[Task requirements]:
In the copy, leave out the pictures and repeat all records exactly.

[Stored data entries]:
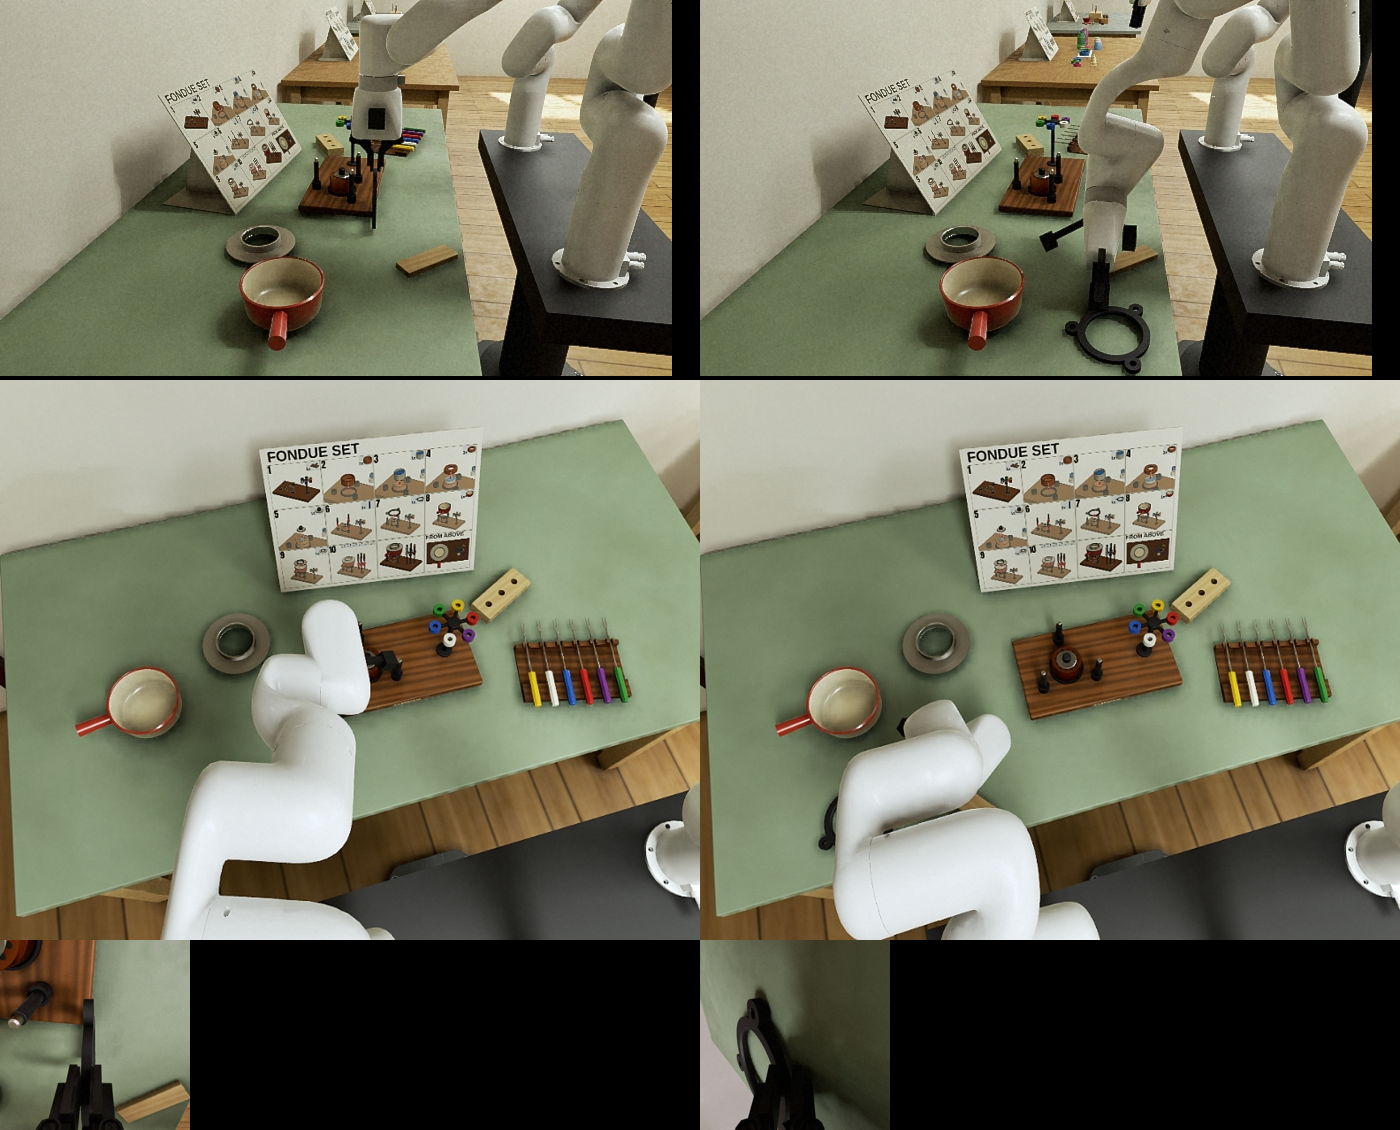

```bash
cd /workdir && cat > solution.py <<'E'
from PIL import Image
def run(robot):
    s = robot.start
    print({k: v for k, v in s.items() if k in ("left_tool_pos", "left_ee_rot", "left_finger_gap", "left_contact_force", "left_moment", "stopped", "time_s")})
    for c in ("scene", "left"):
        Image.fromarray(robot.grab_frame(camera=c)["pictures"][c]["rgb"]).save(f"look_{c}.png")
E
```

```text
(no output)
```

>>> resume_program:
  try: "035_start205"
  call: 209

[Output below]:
```bash
cd /workdir && cat > solution.py <<'E'
from PIL import Image
def run(robot):
    s = robot.start
    print({k: v for k, v in s.items() if k in ("left_tool_pos", "left_ee_rot", "left_finger_gap", "left_contact_force", "left_moment", "stopped", "time_s")})
    for c in ("scene", "left"):
        Image.fromarray(robot.grab_frame(camera=c)["pictures"][c]["rgb"]).save(f"look_{c}.png")
E
```

```text
(no output)
```

>>> resume_program:
  try: "035_start205"
  call: 209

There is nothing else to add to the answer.